Doctor Strange in the Madness Multiverse also showed how there are important figures in the multiverse never before seen in the reality of Earth-616.

Professor X and the rest of the Illuminati have dimmonstrated how similar yet different parallel worlds can be. The group included other versions of characters we know in the main timeline, as well as important characters who have no counterparts in Earth-616.

Marvel Multiverse: Movies not belonging to the multiverse

Spider-Man: No Way Home also made the non-Disney Marvel films part of the MCU multiverse. Then Multiverse of Madness meant that completely new actors could play roles heretofore seen only in Marvel films before Disney’s purchase.

And these crossovers are just the beginning. Kevin Feige has already promised that Ryan Reynolds’ Deadpool will join the MCU.

This opens the door for all the Marvel films ever made that are now canonically included in the MCU. That is why Chris Evans may return to the MCU not as Steve Rogers or one of his variants, but as the Fantastic Four‘s Human Torch .

Netflix’s (former) Marvel shows and Agents of S.H.I.E.L.D, which apparently no longer exist in the same universe as the MCU, are already making their way into the actual franchise-in fact, Daredevil’s Matt Murdock and Kingpin are now officially part of the MCU.

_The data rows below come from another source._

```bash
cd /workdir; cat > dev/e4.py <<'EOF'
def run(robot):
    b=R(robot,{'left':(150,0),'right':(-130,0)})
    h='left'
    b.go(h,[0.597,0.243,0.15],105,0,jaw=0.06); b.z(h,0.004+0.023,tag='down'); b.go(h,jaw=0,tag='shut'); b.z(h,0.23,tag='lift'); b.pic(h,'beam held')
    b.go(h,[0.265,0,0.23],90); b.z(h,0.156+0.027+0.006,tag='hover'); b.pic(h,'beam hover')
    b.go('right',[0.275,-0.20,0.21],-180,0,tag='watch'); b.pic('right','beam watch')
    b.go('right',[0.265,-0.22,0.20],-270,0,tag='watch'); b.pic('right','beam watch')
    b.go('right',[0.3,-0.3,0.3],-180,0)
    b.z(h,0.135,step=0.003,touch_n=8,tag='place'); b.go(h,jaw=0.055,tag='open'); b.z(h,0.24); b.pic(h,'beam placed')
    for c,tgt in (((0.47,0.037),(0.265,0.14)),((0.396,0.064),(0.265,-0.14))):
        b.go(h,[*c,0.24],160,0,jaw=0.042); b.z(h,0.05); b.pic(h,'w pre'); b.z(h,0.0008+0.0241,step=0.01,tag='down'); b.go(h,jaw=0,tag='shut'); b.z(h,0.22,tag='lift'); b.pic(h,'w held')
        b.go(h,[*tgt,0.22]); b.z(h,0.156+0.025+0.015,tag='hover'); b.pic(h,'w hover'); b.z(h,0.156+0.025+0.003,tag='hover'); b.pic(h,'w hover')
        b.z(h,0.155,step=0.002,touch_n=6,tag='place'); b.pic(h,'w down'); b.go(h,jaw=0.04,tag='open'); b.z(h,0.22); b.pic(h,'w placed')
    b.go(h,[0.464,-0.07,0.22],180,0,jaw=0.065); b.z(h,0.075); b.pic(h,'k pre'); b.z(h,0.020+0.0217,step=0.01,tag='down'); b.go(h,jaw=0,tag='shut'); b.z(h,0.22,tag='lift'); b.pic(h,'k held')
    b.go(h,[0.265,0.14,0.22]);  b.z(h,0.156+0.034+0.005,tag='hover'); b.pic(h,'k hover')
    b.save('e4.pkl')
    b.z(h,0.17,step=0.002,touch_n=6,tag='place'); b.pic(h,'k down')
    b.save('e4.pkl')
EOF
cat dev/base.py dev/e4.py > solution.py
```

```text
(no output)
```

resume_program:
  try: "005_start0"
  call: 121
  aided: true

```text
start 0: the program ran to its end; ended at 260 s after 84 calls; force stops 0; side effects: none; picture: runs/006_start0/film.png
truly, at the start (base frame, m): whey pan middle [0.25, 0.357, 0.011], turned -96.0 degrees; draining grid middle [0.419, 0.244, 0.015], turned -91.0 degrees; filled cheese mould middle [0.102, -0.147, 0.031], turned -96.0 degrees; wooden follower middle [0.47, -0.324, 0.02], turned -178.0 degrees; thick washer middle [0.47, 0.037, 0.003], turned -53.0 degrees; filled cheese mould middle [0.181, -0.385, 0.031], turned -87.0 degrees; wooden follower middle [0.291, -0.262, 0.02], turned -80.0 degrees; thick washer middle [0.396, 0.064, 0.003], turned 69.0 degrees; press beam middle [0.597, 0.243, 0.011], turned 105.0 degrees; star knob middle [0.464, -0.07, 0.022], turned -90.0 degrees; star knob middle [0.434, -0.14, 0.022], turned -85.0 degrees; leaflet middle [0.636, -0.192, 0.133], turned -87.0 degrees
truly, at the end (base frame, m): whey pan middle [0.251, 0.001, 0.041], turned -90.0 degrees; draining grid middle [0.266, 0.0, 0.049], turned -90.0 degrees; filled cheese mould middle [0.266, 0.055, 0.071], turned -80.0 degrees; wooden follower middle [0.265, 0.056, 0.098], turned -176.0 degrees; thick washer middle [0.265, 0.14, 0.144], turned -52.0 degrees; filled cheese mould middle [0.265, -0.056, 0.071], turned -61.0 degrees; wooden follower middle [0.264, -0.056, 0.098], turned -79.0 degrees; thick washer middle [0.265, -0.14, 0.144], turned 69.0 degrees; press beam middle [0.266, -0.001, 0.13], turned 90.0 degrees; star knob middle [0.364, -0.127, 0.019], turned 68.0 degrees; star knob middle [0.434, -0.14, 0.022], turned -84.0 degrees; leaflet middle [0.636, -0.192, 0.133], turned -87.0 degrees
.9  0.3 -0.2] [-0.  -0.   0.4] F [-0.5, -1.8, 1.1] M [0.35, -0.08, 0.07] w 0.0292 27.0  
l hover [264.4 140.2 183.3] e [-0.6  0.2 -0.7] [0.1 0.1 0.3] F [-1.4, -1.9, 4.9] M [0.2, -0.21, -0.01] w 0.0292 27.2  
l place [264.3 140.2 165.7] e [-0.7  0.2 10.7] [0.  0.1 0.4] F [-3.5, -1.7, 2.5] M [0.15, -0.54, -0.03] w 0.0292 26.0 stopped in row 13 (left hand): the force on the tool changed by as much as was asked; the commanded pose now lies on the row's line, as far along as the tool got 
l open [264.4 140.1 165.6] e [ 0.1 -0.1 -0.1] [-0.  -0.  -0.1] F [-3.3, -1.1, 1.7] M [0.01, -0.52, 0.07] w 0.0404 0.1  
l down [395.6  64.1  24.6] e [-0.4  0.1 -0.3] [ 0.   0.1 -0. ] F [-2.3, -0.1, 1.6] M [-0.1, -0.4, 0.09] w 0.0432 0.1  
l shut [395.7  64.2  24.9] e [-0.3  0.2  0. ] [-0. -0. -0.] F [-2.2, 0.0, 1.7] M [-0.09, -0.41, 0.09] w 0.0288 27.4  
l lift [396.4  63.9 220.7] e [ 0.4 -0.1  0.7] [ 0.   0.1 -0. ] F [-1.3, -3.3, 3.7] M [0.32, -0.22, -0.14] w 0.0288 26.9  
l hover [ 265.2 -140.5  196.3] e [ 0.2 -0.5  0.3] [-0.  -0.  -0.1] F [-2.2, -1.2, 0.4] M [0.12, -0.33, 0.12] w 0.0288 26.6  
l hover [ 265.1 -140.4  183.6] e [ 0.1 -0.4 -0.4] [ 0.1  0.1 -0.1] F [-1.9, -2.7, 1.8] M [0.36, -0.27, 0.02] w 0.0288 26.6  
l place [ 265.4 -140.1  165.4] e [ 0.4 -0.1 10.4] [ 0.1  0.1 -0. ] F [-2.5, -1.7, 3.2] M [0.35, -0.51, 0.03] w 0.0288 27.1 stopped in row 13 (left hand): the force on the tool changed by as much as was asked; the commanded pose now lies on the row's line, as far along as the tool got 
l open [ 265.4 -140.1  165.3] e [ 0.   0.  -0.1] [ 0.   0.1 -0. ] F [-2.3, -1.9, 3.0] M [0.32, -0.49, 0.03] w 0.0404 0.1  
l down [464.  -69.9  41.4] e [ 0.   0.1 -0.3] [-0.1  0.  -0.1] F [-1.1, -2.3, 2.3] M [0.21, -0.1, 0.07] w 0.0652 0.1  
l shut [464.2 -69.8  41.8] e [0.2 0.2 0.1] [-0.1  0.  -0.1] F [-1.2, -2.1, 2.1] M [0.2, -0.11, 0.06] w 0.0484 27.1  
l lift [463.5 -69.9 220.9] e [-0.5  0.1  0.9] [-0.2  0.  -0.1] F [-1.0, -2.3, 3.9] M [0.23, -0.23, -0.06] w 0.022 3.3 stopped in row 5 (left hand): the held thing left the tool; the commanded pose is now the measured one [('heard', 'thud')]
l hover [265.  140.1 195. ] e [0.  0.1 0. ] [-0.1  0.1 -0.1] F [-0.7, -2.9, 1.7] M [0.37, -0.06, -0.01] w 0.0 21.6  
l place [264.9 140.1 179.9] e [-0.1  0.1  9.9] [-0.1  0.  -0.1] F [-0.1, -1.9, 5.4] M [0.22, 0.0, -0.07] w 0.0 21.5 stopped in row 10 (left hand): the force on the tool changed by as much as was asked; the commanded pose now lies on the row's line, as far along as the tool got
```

Thanks to the multiverse, it is now possible for anyone who has ever played a Marvel character in film or TV to be considered part of the MCU , for any studio, a prospect as interesting as it is difficult to control.

The Future of the Marvel Multiveso

The Doctor Strange films have shown us what the multiverse has to offer, both good and bad. The Ant-Man movies have shown us how another dimension can disrupt the world as we know it.

Avengers: Endgame kept its promise by manipulating time and reality to save the universe. And WandaVision, Loki and Spider-Man: No Way Home expanded the multiverse in ways that radically changed the MCU forever.

From Ant-Man and the Wasp: Quantumania and Loki 2, the MCU is diving headlong into endless possibilities, and with each step the franchise takes along this road, all of these paths will become more complex and intricate.